I Do

I don’t usually use this space to talk about one of the most important, if not the most important, relationship in my life: the one I share with my husband. But after reading an article with 20 marriage advice tips circling on fb, I felt compelled to say something.

The article is wonderful and spot on. I agree with it wholeheartedly.

When I met my husband I was 22 years old. We were both young and carefree. We were both finishing up our last semesters of college. I’d just moved 1000 miles from home to the sunshine state and he was living it up in an apartment in Austin tx he shared with 2 friends. We didn’t yet have jobs or careers, we didn’t have children other than our dogs, we didn’t really have any bills. We were free to make the 700 mile drive to one another every weekend, then turn around and drive back. We were footloose and worry free.


When we got engaged I moved to Texas where we shared an apartment. We spent weekends hiking and exploring vineyards, camping out in Lost Maples and hiking Gudalupe Mountain. We had the world at our fingertips and no real responsibilities.

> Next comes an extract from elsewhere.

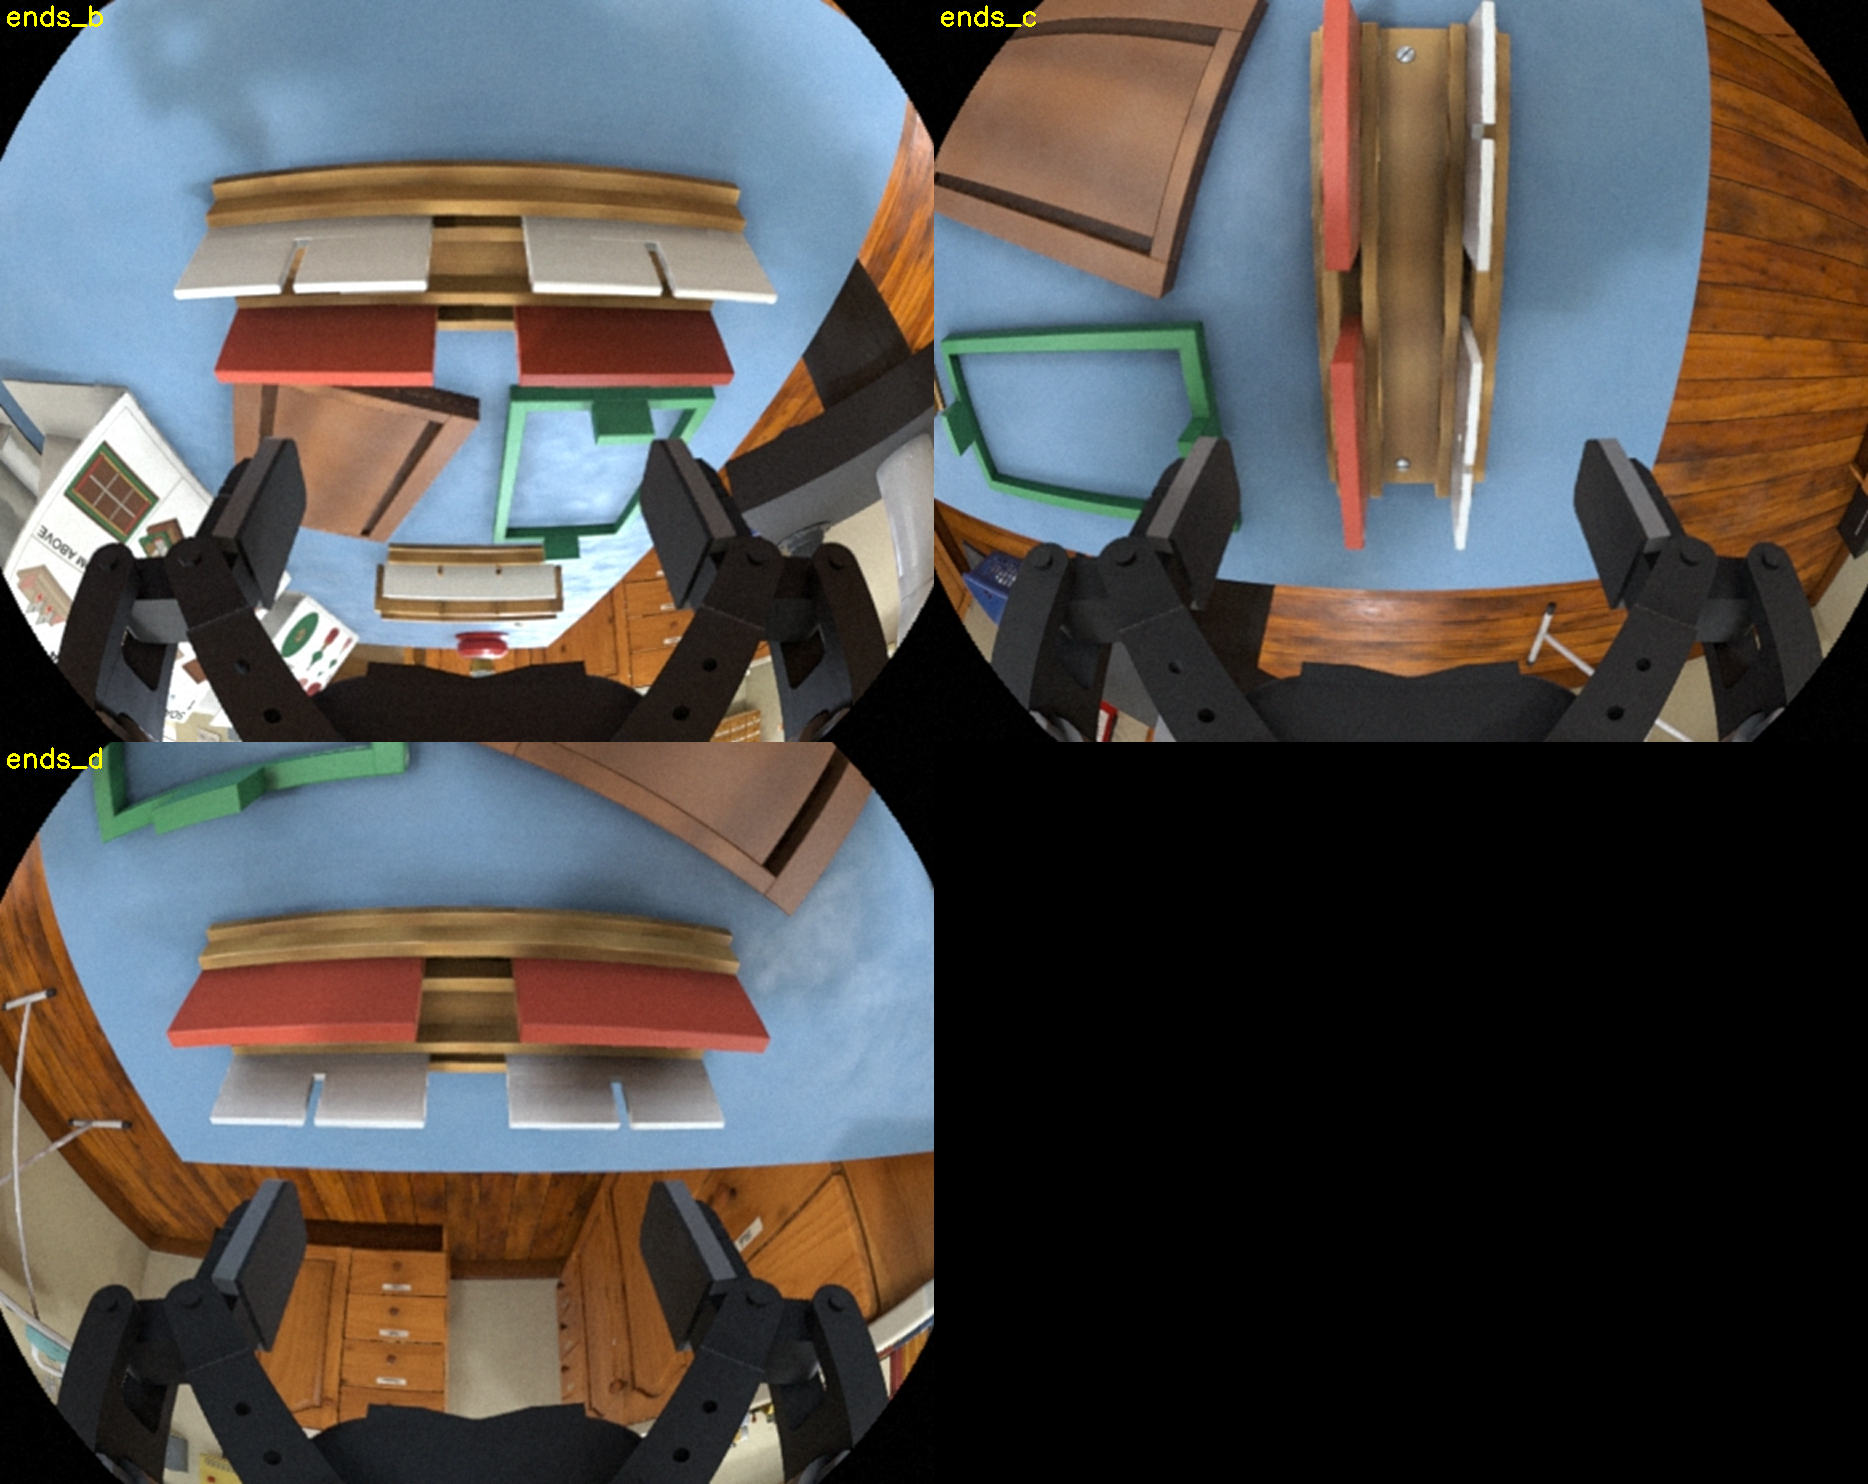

I was 23 when we both graduated, got married and shortly after found out we were expecting Jackson. We decided to move back to DC where we thought jobs would abound for a geography major and criminal justice major. So in 3 months time we went through some of life’s biggest moments, all at once: marriage, pregnancy, college graduation, job searching, cross country move. You can imagine how that affected our relationship. We were still very young, as was our relationship, and during our first year of marriage we struggled a lot with figuring out how to fit our lives together. We struggled with compromising, with forgivenes, with understanding that pregnancy hormones are very real and that marriage isn’t always a fairy tale every moment. Our first year we had more downs then ups and it almost cost us everything. There are times I look back on that year and I cringe. I am truly ashamed of who I was back then, of the petty fights we shared that seemed so monumental, that we ever let little things overshadow the big picture. But that first year, hard as it may have been, thrust us together and into a relationship that instead of shattering at the seams, came together and persevered stronger than ever.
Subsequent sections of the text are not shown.